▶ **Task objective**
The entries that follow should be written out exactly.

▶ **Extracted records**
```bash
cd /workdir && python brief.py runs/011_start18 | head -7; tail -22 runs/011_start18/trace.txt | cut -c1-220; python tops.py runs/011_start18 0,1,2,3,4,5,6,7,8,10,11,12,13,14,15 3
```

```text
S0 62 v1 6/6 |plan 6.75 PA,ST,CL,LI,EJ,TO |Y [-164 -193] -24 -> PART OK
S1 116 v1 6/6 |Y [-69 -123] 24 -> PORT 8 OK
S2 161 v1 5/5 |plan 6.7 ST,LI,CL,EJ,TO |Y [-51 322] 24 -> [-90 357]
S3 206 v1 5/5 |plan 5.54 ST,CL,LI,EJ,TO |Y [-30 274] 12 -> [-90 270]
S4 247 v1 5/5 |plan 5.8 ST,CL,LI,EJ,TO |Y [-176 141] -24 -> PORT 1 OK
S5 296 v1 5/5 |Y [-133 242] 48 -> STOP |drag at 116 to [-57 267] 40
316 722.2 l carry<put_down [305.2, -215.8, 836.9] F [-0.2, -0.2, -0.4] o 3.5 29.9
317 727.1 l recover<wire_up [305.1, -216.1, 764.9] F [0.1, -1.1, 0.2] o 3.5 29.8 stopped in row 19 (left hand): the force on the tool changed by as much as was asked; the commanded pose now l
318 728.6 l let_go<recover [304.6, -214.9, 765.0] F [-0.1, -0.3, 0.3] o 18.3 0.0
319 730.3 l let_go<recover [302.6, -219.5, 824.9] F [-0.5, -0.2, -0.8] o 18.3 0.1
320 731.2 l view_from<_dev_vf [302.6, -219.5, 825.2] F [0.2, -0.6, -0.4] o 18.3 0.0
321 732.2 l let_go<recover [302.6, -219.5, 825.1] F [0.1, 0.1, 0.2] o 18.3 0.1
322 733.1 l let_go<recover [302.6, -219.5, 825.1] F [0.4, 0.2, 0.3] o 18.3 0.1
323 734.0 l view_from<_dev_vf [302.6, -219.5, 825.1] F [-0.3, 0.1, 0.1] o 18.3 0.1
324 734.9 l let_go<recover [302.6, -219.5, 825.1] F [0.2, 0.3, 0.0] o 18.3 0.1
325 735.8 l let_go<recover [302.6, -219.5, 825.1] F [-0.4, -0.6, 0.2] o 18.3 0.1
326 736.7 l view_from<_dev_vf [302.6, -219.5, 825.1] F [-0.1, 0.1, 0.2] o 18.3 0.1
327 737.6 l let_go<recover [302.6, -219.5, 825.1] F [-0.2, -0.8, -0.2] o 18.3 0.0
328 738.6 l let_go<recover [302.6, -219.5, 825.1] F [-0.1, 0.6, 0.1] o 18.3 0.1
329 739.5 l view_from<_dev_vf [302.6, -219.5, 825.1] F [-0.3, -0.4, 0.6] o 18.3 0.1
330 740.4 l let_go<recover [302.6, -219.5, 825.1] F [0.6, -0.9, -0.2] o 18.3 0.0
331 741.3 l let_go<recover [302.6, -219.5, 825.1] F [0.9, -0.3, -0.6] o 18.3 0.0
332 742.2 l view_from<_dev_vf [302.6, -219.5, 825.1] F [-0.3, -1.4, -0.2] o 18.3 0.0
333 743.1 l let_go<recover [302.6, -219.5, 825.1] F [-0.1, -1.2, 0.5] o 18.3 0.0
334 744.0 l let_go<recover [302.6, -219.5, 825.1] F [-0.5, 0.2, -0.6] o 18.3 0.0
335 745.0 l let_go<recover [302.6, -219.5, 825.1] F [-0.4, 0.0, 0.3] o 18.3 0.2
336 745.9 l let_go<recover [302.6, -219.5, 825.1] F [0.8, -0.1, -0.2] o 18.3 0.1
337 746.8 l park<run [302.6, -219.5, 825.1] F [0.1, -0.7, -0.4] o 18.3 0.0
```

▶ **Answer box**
```bash
cd /workdir && python brief.py runs/011_start18 | head -7; tail -22 runs/011_start18/trace.txt | cut -c1-220; python tops.py runs/011_start18 0,1,2,3,4,5,6,7,8,10,11,12,13,14,15 3
```

```text
S0 62 v1 6/6 |plan 6.75 PA,ST,CL,LI,EJ,TO |Y [-164 -193] -24 -> PART OK
S1 116 v1 6/6 |Y [-69 -123] 24 -> PORT 8 OK
S2 161 v1 5/5 |plan 6.7 ST,LI,CL,EJ,TO |Y [-51 322] 24 -> [-90 357]
S3 206 v1 5/5 |plan 5.54 ST,CL,LI,EJ,TO |Y [-30 274] 12 -> [-90 270]
S4 247 v1 5/5 |plan 5.8 ST,CL,LI,EJ,TO |Y [-176 141] -24 -> PORT 1 OK
S5 296 v1 5/5 |Y [-133 242] 48 -> STOP |drag at 116 to [-57 267] 40
316 722.2 l carry<put_down [305.2, -215.8, 836.9] F [-0.2, -0.2, -0.4] o 3.5 29.9
317 727.1 l recover<wire_up [305.1, -216.1, 764.9] F [0.1, -1.1, 0.2] o 3.5 29.8 stopped in row 19 (left hand): the force on the tool changed by as much as was asked; the commanded pose now l
318 728.6 l let_go<recover [304.6, -214.9, 765.0] F [-0.1, -0.3, 0.3] o 18.3 0.0
319 730.3 l let_go<recover [302.6, -219.5, 824.9] F [-0.5, -0.2, -0.8] o 18.3 0.1
320 731.2 l view_from<_dev_vf [302.6, -219.5, 825.2] F [0.2, -0.6, -0.4] o 18.3 0.0
321 732.2 l let_go<recover [302.6, -219.5, 825.1] F [0.1, 0.1, 0.2] o 18.3 0.1
322 733.1 l let_go<recover [302.6, -219.5, 825.1] F [0.4, 0.2, 0.3] o 18.3 0.1
323 734.0 l view_from<_dev_vf [302.6, -219.5, 825.1] F [-0.3, 0.1, 0.1] o 18.3 0.1
324 734.9 l let_go<recover [302.6, -219.5, 825.1] F [0.2, 0.3, 0.0] o 18.3 0.1
325 735.8 l let_go<recover [302.6, -219.5, 825.1] F [-0.4, -0.6, 0.2] o 18.3 0.1
326 736.7 l view_from<_dev_vf [302.6, -219.5, 825.1] F [-0.1, 0.1, 0.2] o 18.3 0.1
327 737.6 l let_go<recover [302.6, -219.5, 825.1] F [-0.2, -0.8, -0.2] o 18.3 0.0
328 738.6 l let_go<recover [302.6, -219.5, 825.1] F [-0.1, 0.6, 0.1] o 18.3 0.1
329 739.5 l view_from<_dev_vf [302.6, -219.5, 825.1] F [-0.3, -0.4, 0.6] o 18.3 0.1
330 740.4 l let_go<recover [302.6, -219.5, 825.1] F [0.6, -0.9, -0.2] o 18.3 0.0
331 741.3 l let_go<recover [302.6, -219.5, 825.1] F [0.9, -0.3, -0.6] o 18.3 0.0
332 742.2 l view_from<_dev_vf [302.6, -219.5, 825.1] F [-0.3, -1.4, -0.2] o 18.3 0.0
333 743.1 l let_go<recover [302.6, -219.5, 825.1] F [-0.1, -1.2, 0.5] o 18.3 0.0
334 744.0 l let_go<recover [302.6, -219.5, 825.1] F [-0.5, 0.2, -0.6] o 18.3 0.0
335 745.0 l let_go<recover [302.6, -219.5, 825.1] F [-0.4, 0.0, 0.3] o 18.3 0.2
336 745.9 l let_go<recover [302.6, -219.5, 825.1] F [0.8, -0.1, -0.2] o 18.3 0.1
337 746.8 l park<run [302.6, -219.5, 825.1] F [0.1, -0.7, -0.4] o 18.3 0.0
```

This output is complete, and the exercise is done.